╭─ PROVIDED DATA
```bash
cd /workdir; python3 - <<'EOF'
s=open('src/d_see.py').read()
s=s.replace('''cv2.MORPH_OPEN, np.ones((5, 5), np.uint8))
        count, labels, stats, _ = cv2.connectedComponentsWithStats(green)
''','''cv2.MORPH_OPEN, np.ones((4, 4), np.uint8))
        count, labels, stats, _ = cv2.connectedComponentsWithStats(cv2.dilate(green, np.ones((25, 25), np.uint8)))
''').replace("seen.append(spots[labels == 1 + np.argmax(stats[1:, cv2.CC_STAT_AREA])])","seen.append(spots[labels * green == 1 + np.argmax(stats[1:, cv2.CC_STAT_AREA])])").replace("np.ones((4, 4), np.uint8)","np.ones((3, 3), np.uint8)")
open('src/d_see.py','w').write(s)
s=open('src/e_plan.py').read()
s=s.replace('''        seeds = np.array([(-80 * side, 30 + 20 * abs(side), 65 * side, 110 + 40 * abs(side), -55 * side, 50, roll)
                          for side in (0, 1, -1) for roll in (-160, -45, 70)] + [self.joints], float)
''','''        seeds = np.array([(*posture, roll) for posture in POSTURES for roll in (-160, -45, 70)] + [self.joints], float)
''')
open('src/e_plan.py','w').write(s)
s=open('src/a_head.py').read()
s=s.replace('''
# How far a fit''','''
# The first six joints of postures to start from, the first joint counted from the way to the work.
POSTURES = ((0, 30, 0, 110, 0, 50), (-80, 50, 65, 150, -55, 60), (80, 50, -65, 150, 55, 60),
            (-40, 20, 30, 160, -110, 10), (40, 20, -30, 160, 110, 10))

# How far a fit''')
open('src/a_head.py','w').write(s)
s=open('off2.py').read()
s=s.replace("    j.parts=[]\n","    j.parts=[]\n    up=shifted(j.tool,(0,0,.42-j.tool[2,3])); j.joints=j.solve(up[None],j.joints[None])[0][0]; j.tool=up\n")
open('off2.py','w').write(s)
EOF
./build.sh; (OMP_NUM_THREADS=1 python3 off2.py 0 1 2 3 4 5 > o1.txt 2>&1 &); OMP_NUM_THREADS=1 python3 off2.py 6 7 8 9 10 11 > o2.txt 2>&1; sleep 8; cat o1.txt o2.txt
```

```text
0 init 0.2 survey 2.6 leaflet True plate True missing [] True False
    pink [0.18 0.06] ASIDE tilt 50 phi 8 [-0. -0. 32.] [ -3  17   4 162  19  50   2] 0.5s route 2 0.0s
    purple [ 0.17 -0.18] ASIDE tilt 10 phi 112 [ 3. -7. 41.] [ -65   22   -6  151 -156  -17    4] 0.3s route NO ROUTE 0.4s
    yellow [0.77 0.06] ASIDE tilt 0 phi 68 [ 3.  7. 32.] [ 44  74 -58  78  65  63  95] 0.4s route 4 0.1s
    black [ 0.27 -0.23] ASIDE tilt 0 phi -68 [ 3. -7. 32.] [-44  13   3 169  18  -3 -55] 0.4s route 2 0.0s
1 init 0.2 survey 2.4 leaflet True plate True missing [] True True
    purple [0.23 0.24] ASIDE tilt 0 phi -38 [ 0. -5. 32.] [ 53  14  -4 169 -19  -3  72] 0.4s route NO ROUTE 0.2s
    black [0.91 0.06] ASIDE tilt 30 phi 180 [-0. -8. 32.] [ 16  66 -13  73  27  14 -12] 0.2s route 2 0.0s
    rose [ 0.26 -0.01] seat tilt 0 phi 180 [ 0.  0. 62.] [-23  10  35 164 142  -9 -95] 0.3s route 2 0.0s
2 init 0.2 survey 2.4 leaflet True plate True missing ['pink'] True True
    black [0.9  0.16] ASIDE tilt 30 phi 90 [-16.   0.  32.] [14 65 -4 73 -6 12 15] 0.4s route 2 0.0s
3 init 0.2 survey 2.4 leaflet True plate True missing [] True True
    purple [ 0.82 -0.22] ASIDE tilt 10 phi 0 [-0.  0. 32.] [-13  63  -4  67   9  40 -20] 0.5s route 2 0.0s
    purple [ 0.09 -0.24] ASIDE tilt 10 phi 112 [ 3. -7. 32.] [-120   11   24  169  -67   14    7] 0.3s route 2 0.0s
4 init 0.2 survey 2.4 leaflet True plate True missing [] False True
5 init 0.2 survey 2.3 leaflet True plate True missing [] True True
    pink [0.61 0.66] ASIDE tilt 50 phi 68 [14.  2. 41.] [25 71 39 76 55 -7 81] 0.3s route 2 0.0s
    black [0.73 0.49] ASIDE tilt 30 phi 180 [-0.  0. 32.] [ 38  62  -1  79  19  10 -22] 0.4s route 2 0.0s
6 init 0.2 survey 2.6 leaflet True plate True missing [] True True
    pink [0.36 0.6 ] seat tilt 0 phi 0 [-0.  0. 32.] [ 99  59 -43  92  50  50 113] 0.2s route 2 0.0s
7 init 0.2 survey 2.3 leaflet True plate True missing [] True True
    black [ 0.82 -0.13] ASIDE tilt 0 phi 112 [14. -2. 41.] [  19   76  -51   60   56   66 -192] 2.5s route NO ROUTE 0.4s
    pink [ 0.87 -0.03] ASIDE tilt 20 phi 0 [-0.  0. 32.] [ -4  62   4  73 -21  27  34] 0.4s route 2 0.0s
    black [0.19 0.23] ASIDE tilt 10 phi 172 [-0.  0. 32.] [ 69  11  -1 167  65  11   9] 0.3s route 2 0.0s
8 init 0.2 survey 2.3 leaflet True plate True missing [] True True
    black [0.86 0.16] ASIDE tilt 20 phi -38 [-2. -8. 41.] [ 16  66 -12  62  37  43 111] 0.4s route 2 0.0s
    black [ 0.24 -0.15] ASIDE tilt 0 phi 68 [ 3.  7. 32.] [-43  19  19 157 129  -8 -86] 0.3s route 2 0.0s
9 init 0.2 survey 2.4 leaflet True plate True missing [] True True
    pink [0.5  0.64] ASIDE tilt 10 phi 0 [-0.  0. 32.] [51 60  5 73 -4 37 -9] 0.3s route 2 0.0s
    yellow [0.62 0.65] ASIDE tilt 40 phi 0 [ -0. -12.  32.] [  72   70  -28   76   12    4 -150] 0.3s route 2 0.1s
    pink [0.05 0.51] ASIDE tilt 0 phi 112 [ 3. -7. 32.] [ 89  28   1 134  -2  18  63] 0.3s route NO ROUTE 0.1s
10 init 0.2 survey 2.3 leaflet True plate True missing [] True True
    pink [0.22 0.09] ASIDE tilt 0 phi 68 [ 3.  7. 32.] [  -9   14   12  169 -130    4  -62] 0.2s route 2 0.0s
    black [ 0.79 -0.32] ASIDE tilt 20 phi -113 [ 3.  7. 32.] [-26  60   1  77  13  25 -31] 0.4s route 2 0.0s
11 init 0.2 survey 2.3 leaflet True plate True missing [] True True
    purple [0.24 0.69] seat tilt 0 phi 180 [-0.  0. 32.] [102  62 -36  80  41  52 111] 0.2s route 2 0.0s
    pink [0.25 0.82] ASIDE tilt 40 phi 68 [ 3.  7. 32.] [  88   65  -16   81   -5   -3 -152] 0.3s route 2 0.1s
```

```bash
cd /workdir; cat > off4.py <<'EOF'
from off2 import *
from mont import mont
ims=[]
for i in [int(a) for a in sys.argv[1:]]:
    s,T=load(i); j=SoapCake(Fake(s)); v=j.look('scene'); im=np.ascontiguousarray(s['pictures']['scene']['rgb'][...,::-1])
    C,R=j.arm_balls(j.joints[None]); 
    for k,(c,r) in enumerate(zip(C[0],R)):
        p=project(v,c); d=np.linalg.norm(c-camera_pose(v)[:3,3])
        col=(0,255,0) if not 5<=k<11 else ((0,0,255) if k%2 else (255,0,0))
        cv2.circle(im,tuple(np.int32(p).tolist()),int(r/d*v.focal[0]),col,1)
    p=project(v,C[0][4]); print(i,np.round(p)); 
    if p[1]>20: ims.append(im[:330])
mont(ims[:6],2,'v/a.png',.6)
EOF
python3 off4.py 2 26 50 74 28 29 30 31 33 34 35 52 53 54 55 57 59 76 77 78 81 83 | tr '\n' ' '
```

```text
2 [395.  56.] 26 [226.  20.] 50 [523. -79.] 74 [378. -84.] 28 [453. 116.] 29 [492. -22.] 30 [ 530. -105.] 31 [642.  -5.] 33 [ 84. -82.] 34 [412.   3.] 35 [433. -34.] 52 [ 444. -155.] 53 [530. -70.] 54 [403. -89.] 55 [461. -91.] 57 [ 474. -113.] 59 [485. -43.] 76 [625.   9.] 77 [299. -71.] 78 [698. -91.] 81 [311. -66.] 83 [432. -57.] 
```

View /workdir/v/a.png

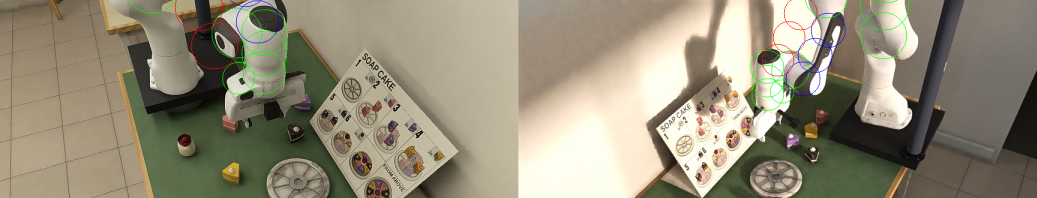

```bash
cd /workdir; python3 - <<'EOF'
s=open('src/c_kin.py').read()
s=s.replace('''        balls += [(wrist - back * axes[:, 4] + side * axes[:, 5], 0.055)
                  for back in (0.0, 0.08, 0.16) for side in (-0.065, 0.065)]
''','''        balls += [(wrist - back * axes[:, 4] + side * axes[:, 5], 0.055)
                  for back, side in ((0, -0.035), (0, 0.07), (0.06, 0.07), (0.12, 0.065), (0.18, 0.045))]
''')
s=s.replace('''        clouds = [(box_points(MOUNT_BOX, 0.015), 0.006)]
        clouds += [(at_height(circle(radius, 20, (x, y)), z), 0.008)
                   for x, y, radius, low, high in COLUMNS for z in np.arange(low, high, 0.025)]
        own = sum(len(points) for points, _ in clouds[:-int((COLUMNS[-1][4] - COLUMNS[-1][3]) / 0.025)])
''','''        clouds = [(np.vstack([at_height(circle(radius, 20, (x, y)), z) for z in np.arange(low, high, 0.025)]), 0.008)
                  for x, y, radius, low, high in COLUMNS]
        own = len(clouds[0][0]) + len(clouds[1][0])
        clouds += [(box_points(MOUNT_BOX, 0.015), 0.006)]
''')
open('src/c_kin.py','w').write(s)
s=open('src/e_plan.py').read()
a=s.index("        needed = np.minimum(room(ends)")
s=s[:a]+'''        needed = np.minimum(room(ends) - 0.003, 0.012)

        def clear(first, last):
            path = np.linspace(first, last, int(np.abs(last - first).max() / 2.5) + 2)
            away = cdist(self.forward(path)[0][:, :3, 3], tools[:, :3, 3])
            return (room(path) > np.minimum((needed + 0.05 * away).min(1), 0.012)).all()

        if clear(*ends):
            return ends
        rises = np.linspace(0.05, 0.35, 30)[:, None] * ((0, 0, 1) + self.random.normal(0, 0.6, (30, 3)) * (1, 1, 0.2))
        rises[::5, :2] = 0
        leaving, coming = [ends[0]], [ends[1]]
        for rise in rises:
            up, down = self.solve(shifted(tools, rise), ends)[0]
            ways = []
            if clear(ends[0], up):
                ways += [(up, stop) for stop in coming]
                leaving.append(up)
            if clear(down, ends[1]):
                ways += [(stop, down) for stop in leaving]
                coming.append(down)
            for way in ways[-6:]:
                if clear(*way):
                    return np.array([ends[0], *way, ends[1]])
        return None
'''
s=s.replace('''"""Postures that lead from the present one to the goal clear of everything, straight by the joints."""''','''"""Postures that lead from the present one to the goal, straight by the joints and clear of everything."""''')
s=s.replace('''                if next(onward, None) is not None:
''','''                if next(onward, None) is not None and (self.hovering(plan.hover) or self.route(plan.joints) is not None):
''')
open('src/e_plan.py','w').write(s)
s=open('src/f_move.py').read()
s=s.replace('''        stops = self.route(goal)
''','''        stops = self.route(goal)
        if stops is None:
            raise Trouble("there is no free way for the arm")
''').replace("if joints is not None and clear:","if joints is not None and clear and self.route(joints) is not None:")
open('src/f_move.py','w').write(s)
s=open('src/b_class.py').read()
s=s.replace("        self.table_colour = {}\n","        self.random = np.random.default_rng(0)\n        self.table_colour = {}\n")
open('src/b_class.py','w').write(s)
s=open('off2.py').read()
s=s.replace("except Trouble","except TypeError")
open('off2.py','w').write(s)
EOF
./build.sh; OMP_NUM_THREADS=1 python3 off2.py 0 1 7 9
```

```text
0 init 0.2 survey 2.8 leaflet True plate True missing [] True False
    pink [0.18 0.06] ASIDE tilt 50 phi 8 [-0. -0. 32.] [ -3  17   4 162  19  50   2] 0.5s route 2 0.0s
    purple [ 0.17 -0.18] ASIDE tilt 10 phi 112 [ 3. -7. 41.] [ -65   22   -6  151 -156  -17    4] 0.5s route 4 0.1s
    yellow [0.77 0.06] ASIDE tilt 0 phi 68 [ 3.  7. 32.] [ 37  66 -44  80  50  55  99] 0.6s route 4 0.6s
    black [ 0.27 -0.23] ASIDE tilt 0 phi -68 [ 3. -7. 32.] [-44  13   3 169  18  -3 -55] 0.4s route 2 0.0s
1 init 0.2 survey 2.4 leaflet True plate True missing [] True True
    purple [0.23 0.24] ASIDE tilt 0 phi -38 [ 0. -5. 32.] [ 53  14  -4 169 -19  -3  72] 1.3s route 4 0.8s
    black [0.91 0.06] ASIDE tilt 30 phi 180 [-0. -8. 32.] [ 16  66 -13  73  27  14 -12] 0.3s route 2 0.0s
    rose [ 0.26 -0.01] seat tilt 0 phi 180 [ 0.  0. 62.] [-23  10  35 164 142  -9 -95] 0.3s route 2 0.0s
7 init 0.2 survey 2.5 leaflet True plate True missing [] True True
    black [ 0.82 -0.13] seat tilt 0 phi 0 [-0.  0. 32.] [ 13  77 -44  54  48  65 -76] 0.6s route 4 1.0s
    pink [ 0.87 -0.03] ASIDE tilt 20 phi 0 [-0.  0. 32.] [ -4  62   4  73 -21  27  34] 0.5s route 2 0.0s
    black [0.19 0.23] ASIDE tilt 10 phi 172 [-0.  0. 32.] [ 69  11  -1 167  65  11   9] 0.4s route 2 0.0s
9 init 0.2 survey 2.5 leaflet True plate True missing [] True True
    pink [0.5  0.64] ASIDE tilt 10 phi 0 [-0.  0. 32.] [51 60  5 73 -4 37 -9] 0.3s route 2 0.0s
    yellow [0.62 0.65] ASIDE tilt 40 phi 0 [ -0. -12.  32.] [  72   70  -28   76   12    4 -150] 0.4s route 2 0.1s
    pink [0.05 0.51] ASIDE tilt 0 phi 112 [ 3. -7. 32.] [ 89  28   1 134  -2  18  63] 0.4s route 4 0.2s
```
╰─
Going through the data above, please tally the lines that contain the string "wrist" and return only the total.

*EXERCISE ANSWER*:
2